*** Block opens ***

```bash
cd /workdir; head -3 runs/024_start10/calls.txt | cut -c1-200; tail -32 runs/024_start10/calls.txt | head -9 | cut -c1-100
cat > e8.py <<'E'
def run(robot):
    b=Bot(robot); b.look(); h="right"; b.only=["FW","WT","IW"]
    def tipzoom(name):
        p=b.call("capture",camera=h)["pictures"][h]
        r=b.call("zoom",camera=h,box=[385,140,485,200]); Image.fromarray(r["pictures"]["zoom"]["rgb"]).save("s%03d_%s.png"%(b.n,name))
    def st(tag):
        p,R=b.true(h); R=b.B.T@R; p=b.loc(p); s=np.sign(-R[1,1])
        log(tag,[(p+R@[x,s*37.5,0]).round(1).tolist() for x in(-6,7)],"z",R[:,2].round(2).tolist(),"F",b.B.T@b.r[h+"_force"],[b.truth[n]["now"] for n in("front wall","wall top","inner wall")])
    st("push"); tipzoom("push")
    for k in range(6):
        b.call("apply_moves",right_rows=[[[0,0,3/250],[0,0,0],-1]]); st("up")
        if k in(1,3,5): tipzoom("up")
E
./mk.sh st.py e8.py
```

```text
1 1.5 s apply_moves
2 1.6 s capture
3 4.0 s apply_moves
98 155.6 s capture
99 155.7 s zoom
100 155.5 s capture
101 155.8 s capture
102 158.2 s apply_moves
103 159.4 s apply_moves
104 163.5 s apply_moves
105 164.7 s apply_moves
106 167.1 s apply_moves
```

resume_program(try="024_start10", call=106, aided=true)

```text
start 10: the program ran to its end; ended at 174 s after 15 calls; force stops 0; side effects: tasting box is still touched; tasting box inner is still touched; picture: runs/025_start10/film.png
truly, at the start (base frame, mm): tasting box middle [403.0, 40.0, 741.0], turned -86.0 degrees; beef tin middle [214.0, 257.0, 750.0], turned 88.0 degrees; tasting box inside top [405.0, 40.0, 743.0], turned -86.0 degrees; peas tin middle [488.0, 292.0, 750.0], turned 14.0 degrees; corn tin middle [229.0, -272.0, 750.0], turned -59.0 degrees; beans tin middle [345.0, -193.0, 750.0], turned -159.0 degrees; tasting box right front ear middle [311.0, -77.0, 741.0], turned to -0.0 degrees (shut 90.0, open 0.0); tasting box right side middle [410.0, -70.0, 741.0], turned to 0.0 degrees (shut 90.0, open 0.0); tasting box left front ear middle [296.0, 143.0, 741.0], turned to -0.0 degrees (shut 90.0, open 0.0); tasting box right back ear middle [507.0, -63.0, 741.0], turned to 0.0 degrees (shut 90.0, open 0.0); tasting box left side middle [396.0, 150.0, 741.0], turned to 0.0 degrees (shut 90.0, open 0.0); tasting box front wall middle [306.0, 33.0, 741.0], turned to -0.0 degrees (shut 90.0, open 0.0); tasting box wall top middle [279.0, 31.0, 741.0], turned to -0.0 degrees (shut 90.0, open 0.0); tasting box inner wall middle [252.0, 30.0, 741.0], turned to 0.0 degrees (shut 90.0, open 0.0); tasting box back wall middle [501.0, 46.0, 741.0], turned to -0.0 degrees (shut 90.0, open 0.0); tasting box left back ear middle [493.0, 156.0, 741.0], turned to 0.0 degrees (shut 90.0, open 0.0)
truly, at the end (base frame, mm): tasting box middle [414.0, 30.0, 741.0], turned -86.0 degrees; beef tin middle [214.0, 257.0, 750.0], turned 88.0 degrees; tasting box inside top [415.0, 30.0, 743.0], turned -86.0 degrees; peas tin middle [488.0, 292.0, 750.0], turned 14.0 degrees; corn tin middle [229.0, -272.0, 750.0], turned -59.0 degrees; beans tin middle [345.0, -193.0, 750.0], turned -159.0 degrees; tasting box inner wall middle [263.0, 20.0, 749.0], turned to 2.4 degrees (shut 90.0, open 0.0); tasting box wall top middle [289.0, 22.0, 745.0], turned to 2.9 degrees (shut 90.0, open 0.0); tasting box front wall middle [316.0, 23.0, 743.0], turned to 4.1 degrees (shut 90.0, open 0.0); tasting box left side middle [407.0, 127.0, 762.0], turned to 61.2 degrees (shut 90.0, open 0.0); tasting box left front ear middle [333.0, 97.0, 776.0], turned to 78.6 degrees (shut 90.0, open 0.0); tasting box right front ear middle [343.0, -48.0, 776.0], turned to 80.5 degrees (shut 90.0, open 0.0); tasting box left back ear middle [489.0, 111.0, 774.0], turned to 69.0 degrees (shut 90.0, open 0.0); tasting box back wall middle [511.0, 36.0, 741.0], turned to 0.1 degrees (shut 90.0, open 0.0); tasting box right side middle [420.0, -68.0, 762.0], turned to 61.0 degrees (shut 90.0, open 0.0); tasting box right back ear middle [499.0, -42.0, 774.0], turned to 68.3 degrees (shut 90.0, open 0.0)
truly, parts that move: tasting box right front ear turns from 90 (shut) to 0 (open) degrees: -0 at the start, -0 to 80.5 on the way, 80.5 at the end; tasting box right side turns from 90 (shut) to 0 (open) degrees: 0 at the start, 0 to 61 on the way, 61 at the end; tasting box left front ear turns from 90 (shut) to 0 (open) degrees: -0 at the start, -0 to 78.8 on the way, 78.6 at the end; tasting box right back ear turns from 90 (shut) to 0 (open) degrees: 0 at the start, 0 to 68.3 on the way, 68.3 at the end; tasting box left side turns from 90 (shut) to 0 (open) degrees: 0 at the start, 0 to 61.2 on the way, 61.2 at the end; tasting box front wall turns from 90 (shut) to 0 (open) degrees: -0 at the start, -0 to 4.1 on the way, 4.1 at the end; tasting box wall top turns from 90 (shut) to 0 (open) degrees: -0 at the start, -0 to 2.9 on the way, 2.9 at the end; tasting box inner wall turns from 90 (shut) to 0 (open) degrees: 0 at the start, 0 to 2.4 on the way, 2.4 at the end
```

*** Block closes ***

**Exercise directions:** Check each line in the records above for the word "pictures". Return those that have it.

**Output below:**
        p=b.call("capture",camera=h)["pictures"][h]
        r=b.call("zoom",camera=h,box=[385,140,485,200]); Image.fromarray(r["pictures"]["zoom"]["rgb"]).save("s%03d_%s.png"%(b.n,name))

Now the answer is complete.